Hegemonic Masculinity
As defined by R. W. Connell, the form of masculinity that is culturally dominant and legitimates men’s power over women and other masculinities.
Pariah Femininities
Forms of femininity that are socially punished because they refuse male control or violate modest norms, such as lesbianism or sexual independence.
Political History
The study of political events, institutions, ideas, and leaders, focusing on how power is organized, used, resisted, and justified in society.
Emic Perspective
An insider’s perspective that seeks to understand a past world through the terms and logic used by the people living in it at the time.
Etic Perspective
An outsider’s perspective where a historian applies modern analytical frameworks and patterns to explain historical societies.
Lordship
An alternative concept to the 'state' for medieval history, focusing on layered, fragmented power based on personal dependency and landholding.
Ordinary Politics
A concept by Tom Johnson referring to the everyday work ordinary people did to govern their own communities, such as managing common land or organizing resources.
Thick Description
An anthropological method introduced by Clifford Geertz involving the interpretation of the deep symbolic meanings behind cultural rituals and actions.
Moral Economy
A concept from E. P. Thompson used in cultural history to explain how popular protests are often driven by a sense that traditional customs or justice have been violated.
Digital History
The use of digital tools, digitized archives, and computational methods like text mining and network analysis to study and interpret the past.

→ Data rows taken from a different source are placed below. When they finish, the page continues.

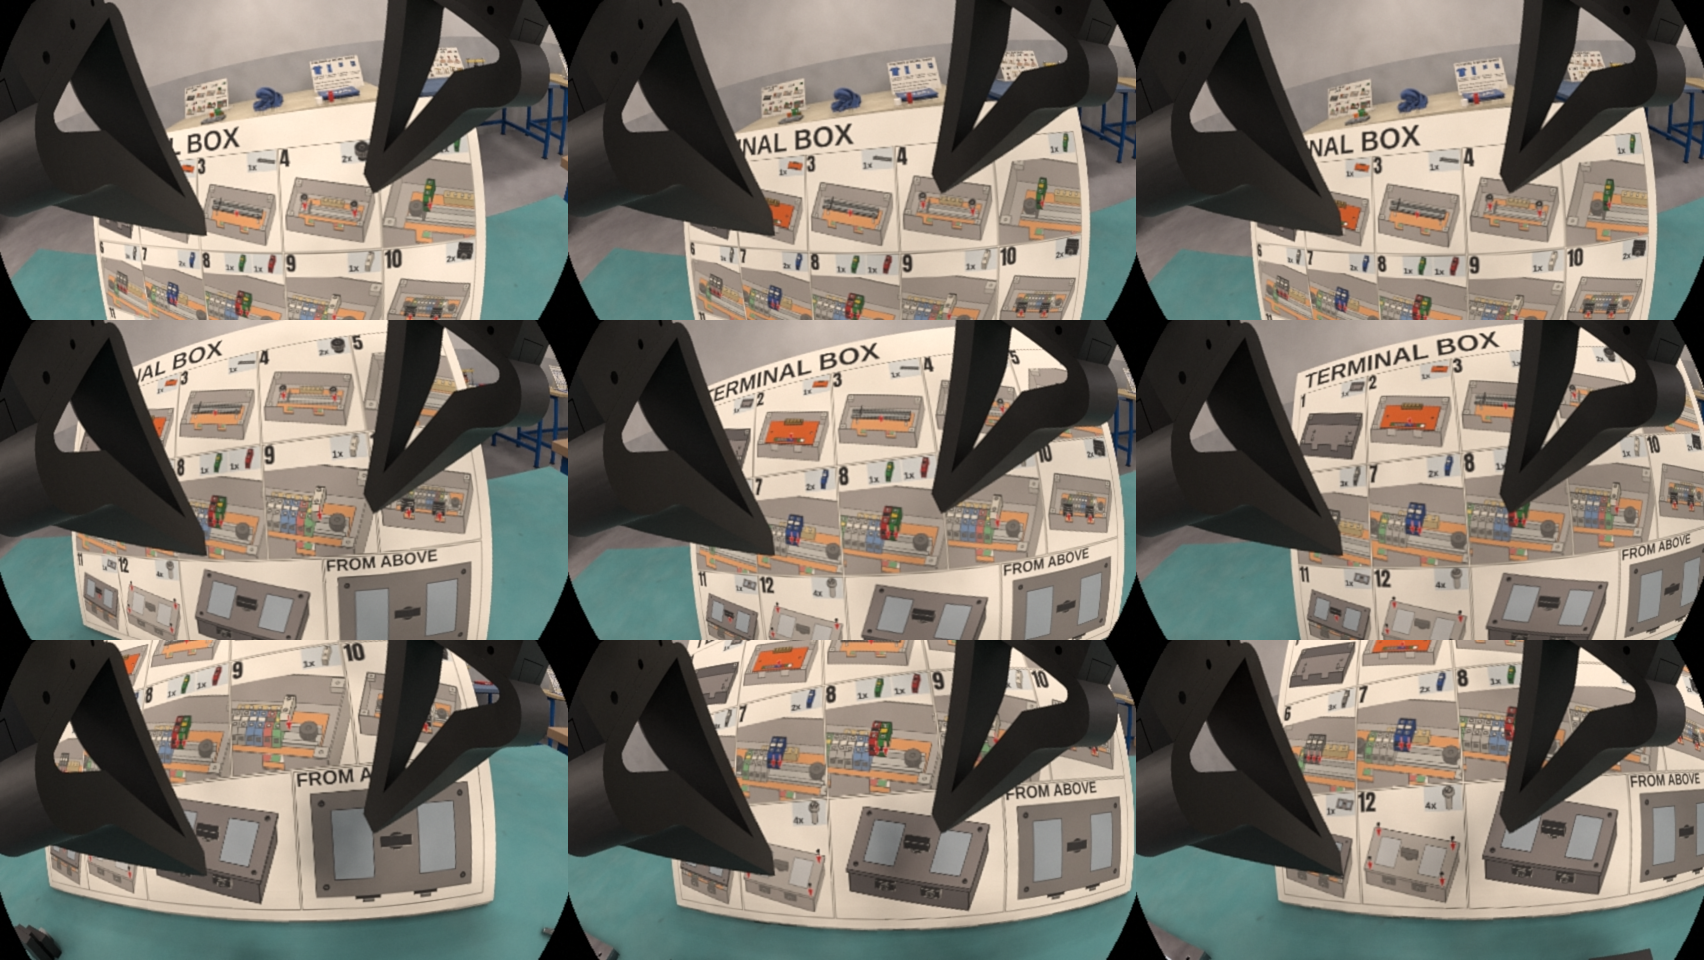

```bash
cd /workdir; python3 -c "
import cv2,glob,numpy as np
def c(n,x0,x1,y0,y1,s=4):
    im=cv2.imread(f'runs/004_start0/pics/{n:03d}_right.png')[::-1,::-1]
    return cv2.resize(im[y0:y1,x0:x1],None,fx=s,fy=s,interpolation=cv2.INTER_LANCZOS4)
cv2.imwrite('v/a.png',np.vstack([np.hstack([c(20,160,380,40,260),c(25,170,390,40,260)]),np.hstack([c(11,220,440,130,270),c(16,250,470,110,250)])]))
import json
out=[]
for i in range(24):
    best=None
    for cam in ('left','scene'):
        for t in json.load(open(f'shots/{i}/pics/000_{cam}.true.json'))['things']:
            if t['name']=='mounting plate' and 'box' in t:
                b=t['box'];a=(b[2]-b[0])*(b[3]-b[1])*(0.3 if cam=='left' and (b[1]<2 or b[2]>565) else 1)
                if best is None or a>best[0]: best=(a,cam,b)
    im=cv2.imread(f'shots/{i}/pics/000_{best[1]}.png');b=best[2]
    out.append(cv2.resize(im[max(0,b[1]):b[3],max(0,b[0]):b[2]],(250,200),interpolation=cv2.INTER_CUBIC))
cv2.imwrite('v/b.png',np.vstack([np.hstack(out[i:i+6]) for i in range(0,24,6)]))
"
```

OCR (Optical Character Recognition)
A technology used in digital history to convert images of printed text into machine-readable data, though often prone to errors in older documents.
Distant Reading
A digital methodology that involves analyzing large volumes of text at scale to find patterns and trends rather than reading individual texts closely.
International Society
A subject of study proposed by Erez Manela that expands international history beyond state diplomacy to include NGOs, scientists, and the global circulation of ideas.
The Paradox of Violence
Ian Morris’s theory that while war increases violence in the short term, it historically leads to strong states that reduce the overall proportion of violent deaths.
Comparative History
A historical method of analyzing two or more societies, regions, or time periods alongside each other to identify unique traits or general causal patterns.
Individualizing Comparison
A type of comparative history used to highlight and explain what is unique about one specific case, such as the 'Sonderweg' (special path) of Germany.
Entangled Histories
Approaches like 'histoire croisée' that focus on interconnections, mutual influence, and the flow of people and ideas between societies rather than treating them as separate units.
Nativism
An approach to African history criticized by Achille Mbembe for overemphasizing 'authenticity' and using rigid binaries like native versus settler.
Genetic Diaspora
A concept by Noah Tamarkin describing how people like the Lemba in South Africa use DNA and genetic data to imagine and negotiate shared identity and belonging.